« On est Africains », répétait à l’envi Jacob Desvarieux, cofondateur du zouk et du groupe Kassav’ qui a popularisé cette musique dans le monde et en particulier en Afrique. Sa disparition, le 30 juillet 2021, à l’âge de 65 ans des suites du Covid-19, a attristé plus d’un mélomane sur le continent africain où le genre musical débarque avec le groupe antillais au milieu des années 80. 

L’épopée africaine de Kassav commence en 1985 en Côte d’Ivoireescale culturelle incontournable en Afrique de l’Ouest qui accueille Kassav’ pour la première fois sur le sol africain. La formation antillaise, qui voit le jour en 1979 grâce au bassiste guadeloupéen Pierre-Edouard Décimus, fait bouger le public ivoirien au rythme de leur premier tube, devenu un cri de ralliement pour tous les aficionados du zouk, Zouk-la sé sèl médikaman nou ni. Ce leitmotiv sera repris dans plusieurs grandes villes africaines, de Dakar (Sénégal) à Alger (Algérie) en passant par Kinshasa (République démocratique du Congo), où Kassav’ tournera le clip de Syé Bwa, Yaoundé (Cameroun) et Libreville (Gabon). Sur le continent, leur terrain de jeu est souvent un stade et Kassav’ fait régulièrement « stade » comble, bien avant le Stade de France où ils fêteront leurs trente printempsEn 1988, ils réuniront 90 000 personnes à Luanda, la capitale de l’Angola où les hommages déferlent depuis l’annonce du décès de Jacob Desvarieux. C’est ce pays qui abrite le seul musée du zouk au monde, et c’est au Mozambique voisin que s’organise également un festival du zouk. Sur le continent, les lusophones se sont « réappropriés » le zouk, confiait Jacob Desvarieux durant un entretien en 2016. Le guitariste se disait d’ailleurs fasciné par le fait qu’une musique née dans une si petite île ait pu conquérir un continent où le moindre quartier populaire d’une grande ville pouvait contenir deux ou trois fois la Guadeloupe. En dépit du piratage et des concerts, qui se révèlent trop chers à organiser, Kassav’ restera fidèle à ce public. 

« Une musique transversale » 

Comment le zouk a conquis les Africains ? Dans les années 80 en Afrique, « chaque pays a sa musique et il n’y a pas beaucoup de musique transversale. Voilà une musique antillaise dont la rythmique de base est afro, donc africaine (…). Et un groupe qui réussit à faire le lien entre des musiques caribéennes, des rythmiques et des sensibilités africaines et une technique afro-américaine. C’est ça en réalité le zouk », explique à franceinfo Afrique Claudy Siar, journaliste et producteur de l’émission musicale Couleurs tropicales sur RFI, radio très écoutée sur le continent. Un média qui y a lancé Kassav’ grâce à l’un des premiers grands fans du groupe antillais, l’animateur Gilles Obringer disparu en 1995 et à qui Claudy Siar succèdera. 
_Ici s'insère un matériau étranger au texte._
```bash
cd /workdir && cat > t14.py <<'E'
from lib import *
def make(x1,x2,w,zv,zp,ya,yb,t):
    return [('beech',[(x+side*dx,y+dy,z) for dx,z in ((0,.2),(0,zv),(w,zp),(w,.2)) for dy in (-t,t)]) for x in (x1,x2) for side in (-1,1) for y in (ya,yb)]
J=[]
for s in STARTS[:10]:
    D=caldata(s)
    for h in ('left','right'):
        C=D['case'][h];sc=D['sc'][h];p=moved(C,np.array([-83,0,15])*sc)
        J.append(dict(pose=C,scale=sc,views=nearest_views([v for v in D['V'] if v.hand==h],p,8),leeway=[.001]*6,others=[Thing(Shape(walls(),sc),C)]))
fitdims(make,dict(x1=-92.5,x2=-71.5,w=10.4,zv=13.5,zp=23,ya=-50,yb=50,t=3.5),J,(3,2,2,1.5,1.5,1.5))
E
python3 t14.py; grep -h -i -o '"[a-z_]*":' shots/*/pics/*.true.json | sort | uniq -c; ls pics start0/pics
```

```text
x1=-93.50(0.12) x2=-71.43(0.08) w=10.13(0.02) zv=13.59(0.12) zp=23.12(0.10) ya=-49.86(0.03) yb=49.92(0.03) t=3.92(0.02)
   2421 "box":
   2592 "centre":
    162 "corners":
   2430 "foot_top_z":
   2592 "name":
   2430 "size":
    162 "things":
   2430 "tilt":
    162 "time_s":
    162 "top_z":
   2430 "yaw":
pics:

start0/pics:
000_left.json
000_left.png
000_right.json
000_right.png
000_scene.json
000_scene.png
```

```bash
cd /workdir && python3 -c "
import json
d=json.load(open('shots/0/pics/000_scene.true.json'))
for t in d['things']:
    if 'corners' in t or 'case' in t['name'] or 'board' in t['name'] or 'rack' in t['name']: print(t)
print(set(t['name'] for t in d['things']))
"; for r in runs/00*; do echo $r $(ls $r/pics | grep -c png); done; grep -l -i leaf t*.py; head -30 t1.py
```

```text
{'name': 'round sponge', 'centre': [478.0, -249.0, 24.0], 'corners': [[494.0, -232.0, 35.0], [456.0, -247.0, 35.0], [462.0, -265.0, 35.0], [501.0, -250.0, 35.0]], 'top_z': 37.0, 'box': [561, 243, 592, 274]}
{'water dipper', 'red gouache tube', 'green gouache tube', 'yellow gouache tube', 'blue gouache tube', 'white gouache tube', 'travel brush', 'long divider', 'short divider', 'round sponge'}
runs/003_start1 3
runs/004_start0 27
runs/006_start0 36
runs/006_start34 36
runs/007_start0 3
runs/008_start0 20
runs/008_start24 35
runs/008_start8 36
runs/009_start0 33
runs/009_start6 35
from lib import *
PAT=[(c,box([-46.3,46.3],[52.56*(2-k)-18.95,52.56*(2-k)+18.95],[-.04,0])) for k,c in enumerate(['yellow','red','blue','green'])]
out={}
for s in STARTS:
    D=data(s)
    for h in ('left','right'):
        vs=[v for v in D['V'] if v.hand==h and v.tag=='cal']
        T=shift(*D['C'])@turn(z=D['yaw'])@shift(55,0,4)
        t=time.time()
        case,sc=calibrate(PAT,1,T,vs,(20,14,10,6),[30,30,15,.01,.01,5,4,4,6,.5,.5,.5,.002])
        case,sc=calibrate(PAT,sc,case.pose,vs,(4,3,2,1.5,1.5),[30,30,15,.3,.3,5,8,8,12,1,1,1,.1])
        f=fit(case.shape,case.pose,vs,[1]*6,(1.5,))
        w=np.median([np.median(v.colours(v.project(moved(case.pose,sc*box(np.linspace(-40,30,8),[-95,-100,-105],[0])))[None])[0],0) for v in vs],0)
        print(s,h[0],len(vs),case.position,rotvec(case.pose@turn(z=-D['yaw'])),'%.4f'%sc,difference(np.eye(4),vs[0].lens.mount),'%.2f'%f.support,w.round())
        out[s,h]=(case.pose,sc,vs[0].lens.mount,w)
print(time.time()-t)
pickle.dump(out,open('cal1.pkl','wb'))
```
Cette « histoire d’amour » avec le public africain, comme le disait Jacob Desvarieux, le groupe la doit à Gilles Obringer. Ce dernier anime une « émission superstar », Canal Tropical qu’il a lancée sur RFI dans des pays où, en face, il n’y a que des chaînes nationales, note Claudy Siar. « Tout le monde l’écoute et il diffuse Kassav’ ainsi que les albums solos des artistes à son auditoire qui adhère immédiatement à la musique du groupe. Gilles Obringer était un vrai fan de Kassav’ et ce fut légitime qu’il puisse présenter leur premier concert en terre africaine, à Abidjan. Le public ne fait pas qu’aimer, il devient fanatique ».

Peut-être parce cette musique rime encore avec liberté pour les Africains qui sont maîtres de leur destin depuis un petit quart de siècle, analyse Claudy Siar, également présentateur de l’émission The Voice Afrique francophone. Les textes ne sont pas en reste dans le succès du zouk de Kassav’. « C’est la force de Jacob et de tous les membres de Kassav, il est question de raconter l’identité. Dans les chansons, ‘An ba chen’n la’, ‘Zombi’ ou encore ‘Gorée’ (qui a trait à la déportation), il y a le lien avec l’Afrique. » De même, poursuit-il, dans leurs titres « Mama Africa » rejoint « Potomitan » (la femme antillaise) pour célébrer les femmes, pilier des familles d’Afrique et de leur diaspora. « C’est pour tout cela que le zouk a pris l’esprit et le cœur des gens, pour tout ce qu’il véhicule ». Les compositions de Kassav’ seront, au fil des ans, influencées par leurs contacts répétés avec l’Afrique comme le confiait Patrick Saint-Eloi avant sa disparition en 2010.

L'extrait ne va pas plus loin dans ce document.